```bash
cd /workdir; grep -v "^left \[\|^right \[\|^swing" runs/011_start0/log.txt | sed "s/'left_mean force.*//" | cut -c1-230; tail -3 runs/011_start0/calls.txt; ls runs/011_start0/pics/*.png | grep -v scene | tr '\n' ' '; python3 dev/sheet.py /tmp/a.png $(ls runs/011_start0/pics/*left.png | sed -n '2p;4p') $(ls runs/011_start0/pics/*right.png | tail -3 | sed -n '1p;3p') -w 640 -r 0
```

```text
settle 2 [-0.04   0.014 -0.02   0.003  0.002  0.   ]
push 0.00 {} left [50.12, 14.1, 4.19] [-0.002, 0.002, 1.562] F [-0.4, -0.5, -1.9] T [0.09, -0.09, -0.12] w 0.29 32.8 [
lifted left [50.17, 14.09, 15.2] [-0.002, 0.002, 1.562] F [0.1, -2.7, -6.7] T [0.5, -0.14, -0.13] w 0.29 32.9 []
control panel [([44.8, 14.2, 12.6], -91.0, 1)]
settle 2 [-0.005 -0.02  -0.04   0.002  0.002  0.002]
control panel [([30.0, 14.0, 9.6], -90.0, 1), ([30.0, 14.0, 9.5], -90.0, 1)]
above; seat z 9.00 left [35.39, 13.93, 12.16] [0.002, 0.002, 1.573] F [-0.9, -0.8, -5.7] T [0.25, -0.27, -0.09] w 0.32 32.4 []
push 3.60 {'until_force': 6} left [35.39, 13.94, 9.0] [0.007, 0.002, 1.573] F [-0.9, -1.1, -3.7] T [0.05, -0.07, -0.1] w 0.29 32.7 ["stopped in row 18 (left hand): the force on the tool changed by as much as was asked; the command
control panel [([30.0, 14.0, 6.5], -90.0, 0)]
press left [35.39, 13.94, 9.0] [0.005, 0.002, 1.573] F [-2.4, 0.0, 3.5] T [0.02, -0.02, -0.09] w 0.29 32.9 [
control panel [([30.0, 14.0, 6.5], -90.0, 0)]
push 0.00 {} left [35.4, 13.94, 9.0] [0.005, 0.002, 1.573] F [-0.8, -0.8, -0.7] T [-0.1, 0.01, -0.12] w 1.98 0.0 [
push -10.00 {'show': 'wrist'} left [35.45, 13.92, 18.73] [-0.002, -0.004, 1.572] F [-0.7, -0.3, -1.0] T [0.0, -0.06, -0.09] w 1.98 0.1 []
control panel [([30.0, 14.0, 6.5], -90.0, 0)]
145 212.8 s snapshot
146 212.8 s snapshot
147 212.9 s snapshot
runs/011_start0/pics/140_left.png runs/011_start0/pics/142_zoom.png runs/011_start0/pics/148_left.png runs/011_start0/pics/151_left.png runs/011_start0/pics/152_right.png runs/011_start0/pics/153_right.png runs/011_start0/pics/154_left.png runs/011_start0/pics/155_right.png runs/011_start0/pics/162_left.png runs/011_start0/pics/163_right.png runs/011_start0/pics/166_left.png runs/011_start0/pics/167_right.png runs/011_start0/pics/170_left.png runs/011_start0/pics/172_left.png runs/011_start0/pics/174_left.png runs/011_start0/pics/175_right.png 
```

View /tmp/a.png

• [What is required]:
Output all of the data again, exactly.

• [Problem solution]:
```bash
cd /workdir; grep -v "^left \[\|^right \[\|^swing" runs/011_start0/log.txt | sed "s/'left_mean force.*//" | cut -c1-230; tail -3 runs/011_start0/calls.txt; ls runs/011_start0/pics/*.png | grep -v scene | tr '\n' ' '; python3 dev/sheet.py /tmp/a.png $(ls runs/011_start0/pics/*left.png | sed -n '2p;4p') $(ls runs/011_start0/pics/*right.png | tail -3 | sed -n '1p;3p') -w 640 -r 0
```

```text
settle 2 [-0.04   0.014 -0.02   0.003  0.002  0.   ]
push 0.00 {} left [50.12, 14.1, 4.19] [-0.002, 0.002, 1.562] F [-0.4, -0.5, -1.9] T [0.09, -0.09, -0.12] w 0.29 32.8 [
lifted left [50.17, 14.09, 15.2] [-0.002, 0.002, 1.562] F [0.1, -2.7, -6.7] T [0.5, -0.14, -0.13] w 0.29 32.9 []
control panel [([44.8, 14.2, 12.6], -91.0, 1)]
settle 2 [-0.005 -0.02  -0.04   0.002  0.002  0.002]
control panel [([30.0, 14.0, 9.6], -90.0, 1), ([30.0, 14.0, 9.5], -90.0, 1)]
above; seat z 9.00 left [35.39, 13.93, 12.16] [0.002, 0.002, 1.573] F [-0.9, -0.8, -5.7] T [0.25, -0.27, -0.09] w 0.32 32.4 []
push 3.60 {'until_force': 6} left [35.39, 13.94, 9.0] [0.007, 0.002, 1.573] F [-0.9, -1.1, -3.7] T [0.05, -0.07, -0.1] w 0.29 32.7 ["stopped in row 18 (left hand): the force on the tool changed by as much as was asked; the command
control panel [([30.0, 14.0, 6.5], -90.0, 0)]
press left [35.39, 13.94, 9.0] [0.005, 0.002, 1.573] F [-2.4, 0.0, 3.5] T [0.02, -0.02, -0.09] w 0.29 32.9 [
control panel [([30.0, 14.0, 6.5], -90.0, 0)]
push 0.00 {} left [35.4, 13.94, 9.0] [0.005, 0.002, 1.573] F [-0.8, -0.8, -0.7] T [-0.1, 0.01, -0.12] w 1.98 0.0 [
push -10.00 {'show': 'wrist'} left [35.45, 13.92, 18.73] [-0.002, -0.004, 1.572] F [-0.7, -0.3, -1.0] T [0.0, -0.06, -0.09] w 1.98 0.1 []
control panel [([30.0, 14.0, 6.5], -90.0, 0)]
145 212.8 s snapshot
146 212.8 s snapshot
147 212.9 s snapshot
runs/011_start0/pics/140_left.png runs/011_start0/pics/142_zoom.png runs/011_start0/pics/148_left.png runs/011_start0/pics/151_left.png runs/011_start0/pics/152_right.png runs/011_start0/pics/153_right.png runs/011_start0/pics/154_left.png runs/011_start0/pics/155_right.png runs/011_start0/pics/162_left.png runs/011_start0/pics/163_right.png runs/011_start0/pics/166_left.png runs/011_start0/pics/167_right.png runs/011_start0/pics/170_left.png runs/011_start0/pics/172_left.png runs/011_start0/pics/174_left.png runs/011_start0/pics/175_right.png 
```

View /tmp/a.png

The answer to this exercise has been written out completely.